Remember, Boyd was a fighter pilot and he designed the OODA loop for fighter pilots. Until you got behind the enemy aircraft and yourself pointed towards him so you had a continuous view of your target, all you got to see was a flash of where he was and which way was he pointing. From that split-second observation, you had to determine where he was in a three-dimensional relation from you and decide based on that information where he will end up after you maneuver your own aircraft.

Notice there is a feedback path from the decision point that leads back to the Observation bubble, which means you can observe how your decision can change your observation of your opponent.

Act

You observed where he was, you made your best guess as to where he’ll be in the near future, now you change the pitch, yaw, roll and speed of your aircraft so you get into a direction, speed and orientation where (hopefully) you’re behind him and he’s in front of you, which in aerial combat can be two radically different things.

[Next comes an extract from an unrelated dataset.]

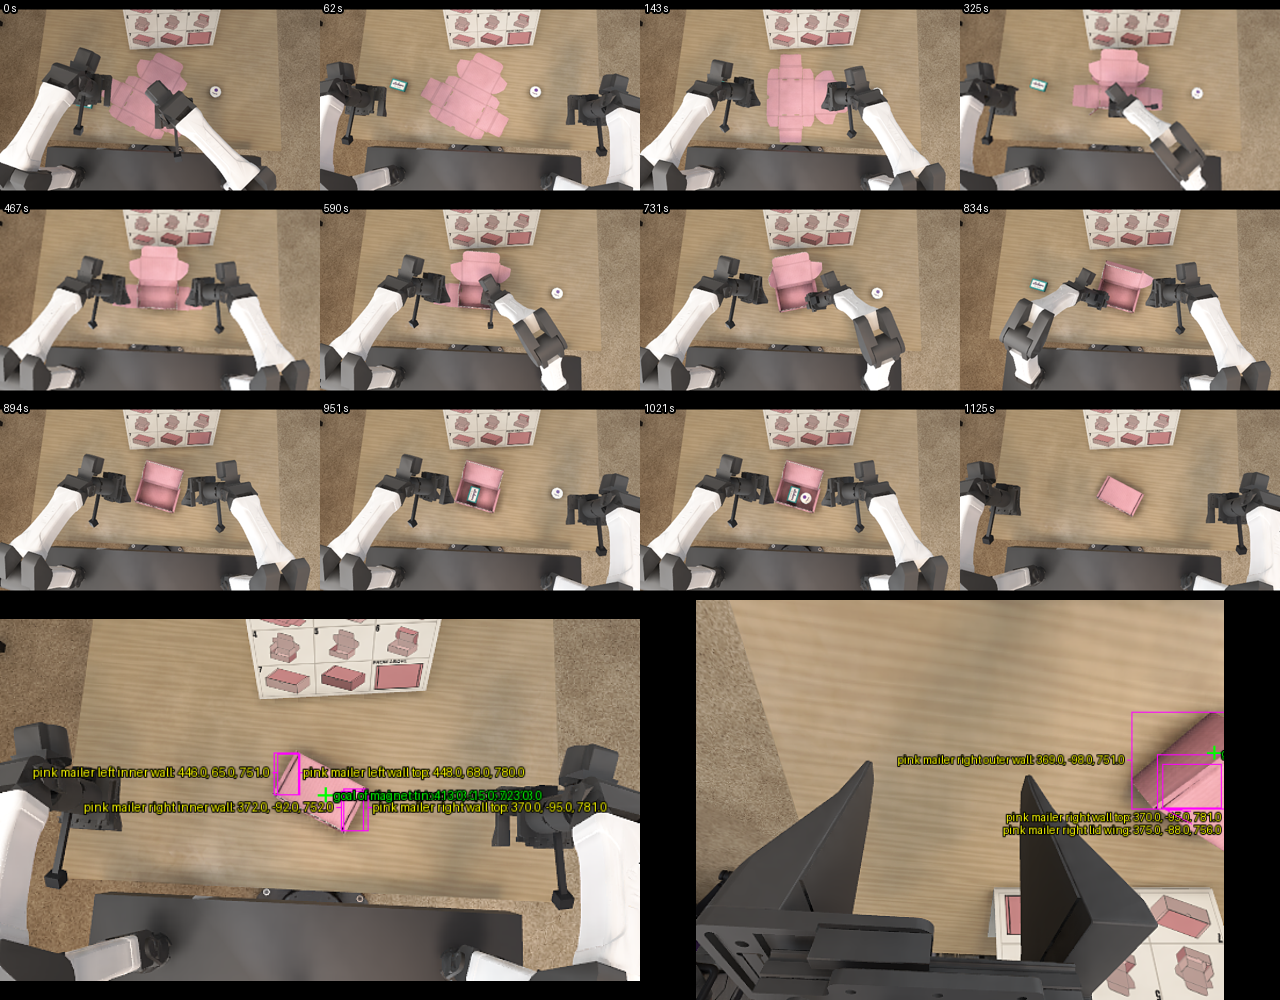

Notice there are two feedback lines for the act portion of this loop, namely feedback on how your action has affected your observation and “Unfolding Interaction the Environment.” This means as you act, it changes what is going on around you. If your opponent’s OODA Loop is faster than yours, they can use your change in aspect/orientation to perform another loop to affect and change their own orientation and decision on how to act. That way he gets behind you and gets you in front of him.

At this point, use everything you have learned and know about the situation to update your paradigms and start the loop over again. Good luck!